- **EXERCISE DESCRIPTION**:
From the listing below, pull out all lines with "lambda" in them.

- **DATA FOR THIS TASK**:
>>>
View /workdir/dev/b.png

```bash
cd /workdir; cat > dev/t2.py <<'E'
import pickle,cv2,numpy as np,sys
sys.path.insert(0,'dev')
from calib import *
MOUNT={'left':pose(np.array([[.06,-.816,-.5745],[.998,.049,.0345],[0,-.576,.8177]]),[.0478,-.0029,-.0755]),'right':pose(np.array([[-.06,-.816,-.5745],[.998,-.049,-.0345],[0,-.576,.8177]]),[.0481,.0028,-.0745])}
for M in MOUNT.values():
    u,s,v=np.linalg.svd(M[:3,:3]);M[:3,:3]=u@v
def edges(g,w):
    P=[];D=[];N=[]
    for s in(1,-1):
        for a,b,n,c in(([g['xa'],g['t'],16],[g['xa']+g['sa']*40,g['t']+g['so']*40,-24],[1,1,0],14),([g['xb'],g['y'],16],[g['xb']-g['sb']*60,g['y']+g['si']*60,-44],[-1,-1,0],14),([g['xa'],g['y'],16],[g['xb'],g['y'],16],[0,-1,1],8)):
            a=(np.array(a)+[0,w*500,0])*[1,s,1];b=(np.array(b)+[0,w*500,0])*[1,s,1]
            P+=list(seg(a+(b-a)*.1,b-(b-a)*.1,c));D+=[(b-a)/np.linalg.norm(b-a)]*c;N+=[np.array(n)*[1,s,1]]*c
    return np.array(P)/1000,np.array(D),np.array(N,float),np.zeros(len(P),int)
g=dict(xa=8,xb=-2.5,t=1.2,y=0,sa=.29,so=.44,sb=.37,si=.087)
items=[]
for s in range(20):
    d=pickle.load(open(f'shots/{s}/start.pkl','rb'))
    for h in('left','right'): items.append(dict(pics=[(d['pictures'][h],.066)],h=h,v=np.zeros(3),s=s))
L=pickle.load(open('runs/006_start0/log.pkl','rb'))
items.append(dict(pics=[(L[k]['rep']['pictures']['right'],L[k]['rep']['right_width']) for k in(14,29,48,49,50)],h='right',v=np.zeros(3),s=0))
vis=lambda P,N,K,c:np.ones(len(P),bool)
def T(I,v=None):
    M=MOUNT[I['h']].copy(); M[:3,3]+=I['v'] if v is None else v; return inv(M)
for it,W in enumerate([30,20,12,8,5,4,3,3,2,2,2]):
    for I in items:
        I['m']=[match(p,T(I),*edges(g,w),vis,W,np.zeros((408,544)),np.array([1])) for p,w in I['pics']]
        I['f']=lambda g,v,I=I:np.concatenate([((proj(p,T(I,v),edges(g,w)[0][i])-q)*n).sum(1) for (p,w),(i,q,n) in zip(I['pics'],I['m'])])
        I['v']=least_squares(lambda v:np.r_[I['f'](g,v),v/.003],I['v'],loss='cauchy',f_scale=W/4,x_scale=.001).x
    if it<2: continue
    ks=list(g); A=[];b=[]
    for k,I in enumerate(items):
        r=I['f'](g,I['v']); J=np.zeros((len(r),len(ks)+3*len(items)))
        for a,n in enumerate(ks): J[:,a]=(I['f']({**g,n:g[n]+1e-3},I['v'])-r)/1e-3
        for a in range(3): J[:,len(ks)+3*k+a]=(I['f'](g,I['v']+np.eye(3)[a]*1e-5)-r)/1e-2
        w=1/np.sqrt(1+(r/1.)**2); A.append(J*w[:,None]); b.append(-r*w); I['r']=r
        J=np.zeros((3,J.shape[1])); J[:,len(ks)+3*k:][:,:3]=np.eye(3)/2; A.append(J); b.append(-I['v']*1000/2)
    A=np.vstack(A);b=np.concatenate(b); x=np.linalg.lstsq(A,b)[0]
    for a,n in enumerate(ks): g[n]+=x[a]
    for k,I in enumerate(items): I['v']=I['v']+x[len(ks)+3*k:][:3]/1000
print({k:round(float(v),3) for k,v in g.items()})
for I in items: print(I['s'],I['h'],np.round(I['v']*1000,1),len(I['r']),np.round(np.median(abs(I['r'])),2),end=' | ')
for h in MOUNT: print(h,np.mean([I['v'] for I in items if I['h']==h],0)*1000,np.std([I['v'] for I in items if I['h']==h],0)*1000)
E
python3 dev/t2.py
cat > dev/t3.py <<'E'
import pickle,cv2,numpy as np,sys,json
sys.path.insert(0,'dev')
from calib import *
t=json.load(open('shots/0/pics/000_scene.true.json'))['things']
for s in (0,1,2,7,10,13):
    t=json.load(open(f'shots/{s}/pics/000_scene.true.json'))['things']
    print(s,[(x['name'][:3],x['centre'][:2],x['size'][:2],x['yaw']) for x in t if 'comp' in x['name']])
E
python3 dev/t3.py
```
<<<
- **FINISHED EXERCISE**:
vis=lambda P,N,K,c:np.ones(len(P),bool)
        I['f']=lambda g,v,I=I:np.concatenate([((proj(p,T(I,v),edges(g,w)[0][i])-q)*n).sum(1) for (p,w),(i,q,n) in zip(I['pics'],I['m'])])
        I['v']=least_squares(lambda v:np.r_[I['f'](g,v),v/.003],I['v'],loss='cauchy',f_scale=W/4,x_scale=.001).x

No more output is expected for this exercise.